Argentina is Brazil’s third-largest supplier after the United States and China. The country’s exports represented seven percent of the total goods imported by Brazil in March.
On the other hand, imports of Brazilian goods reached US$1.183 billion in March, 15.3 percent less than the same month last year. Fewer purchases of agricultural machinery, tractors, vehicles engines, auto parts, vehicles and tyres were reported. Argentina was Brazil’s third most important buyer in March, again after the United States and China. The country’s purchases represented 6.7 percent of Brazil’s total sales.
“This trend can be explained due to the less flexible Argentine trade policies in the first three months of the year,” Abeceb reported.

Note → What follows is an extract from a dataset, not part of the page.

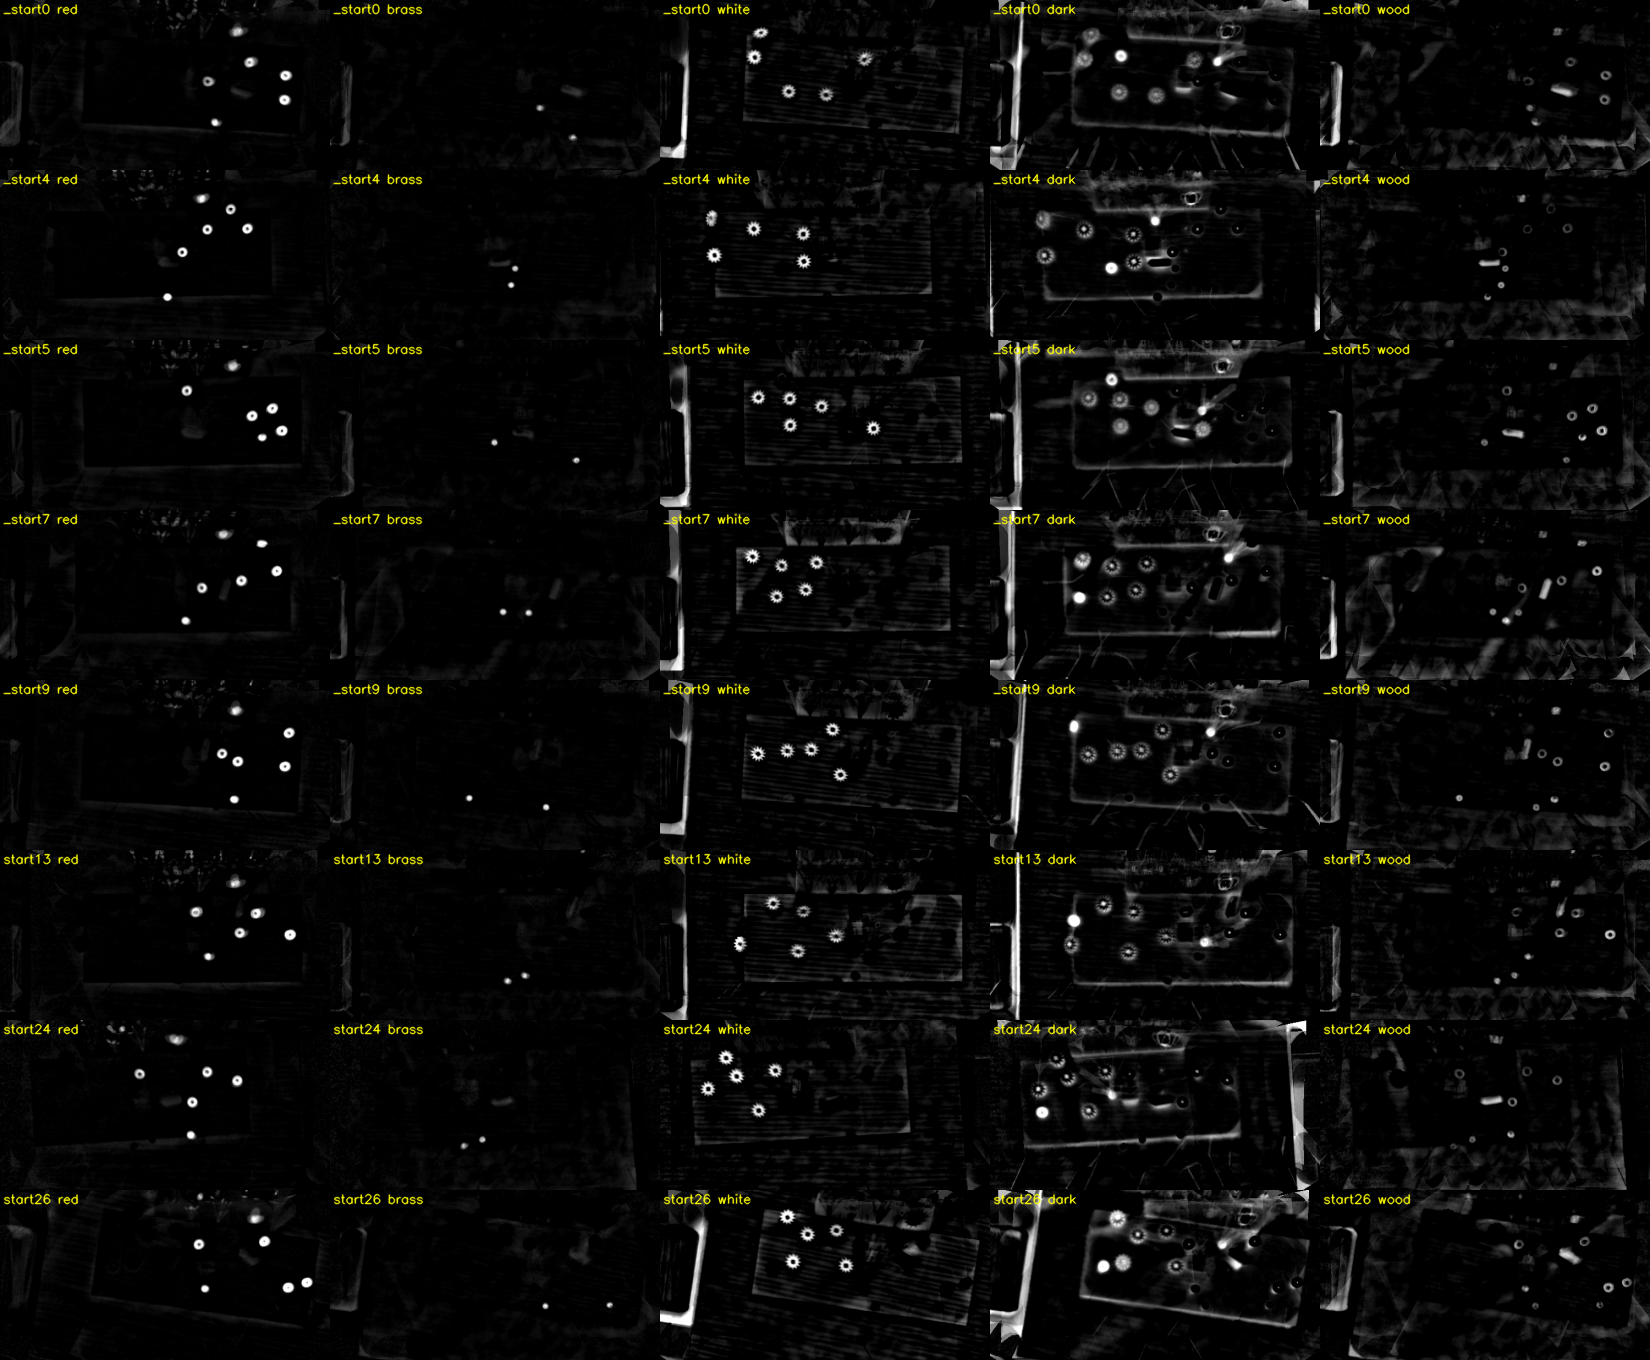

“The shortages on the foreign exchange market forced the authorities to limit even more overseas purchases, especially in sectors structurally deficient such as carmakers.”
The latest bilateral data came as Brazil posted a trade surplus of US$112 million in March, recovering after two straight monthly deficits but still well below historical levels. Brazil’s trade balance has been hit hard by rising fuel imports and a drop in the price of iron ore and some other key exports.
The surplus was in line with market expectations of US$100 million. The country posted a deficit of US$2.13 billion in February.
Brazil posted a surplus of US$162.6 million in March, 2013, but from 2002 till 2012 its trade surplus averaged US$2 billion for that month.
The shrinking trade surplus is eroding Brazil’s external balance, raising the current account gap to 3.69 percent of GDP in February from 2.82 percent in February, 2013. Last year’s current account deficit was the biggest since 2001.
A worsening trade balance is a serious challenge for Brazil. The country is struggling with weaker demand for its exports due to a still subdued global economy, and low productivity among Brazilian manufacturers has made their products less competitive against those of foreign rivals.
While the real slid more than 13 percent against the dollar last year, the weaker currency has done little to significantly bolster exports. The weaker real has raised the prices of imports but Brazilians continue to snap them up at a rapid pace.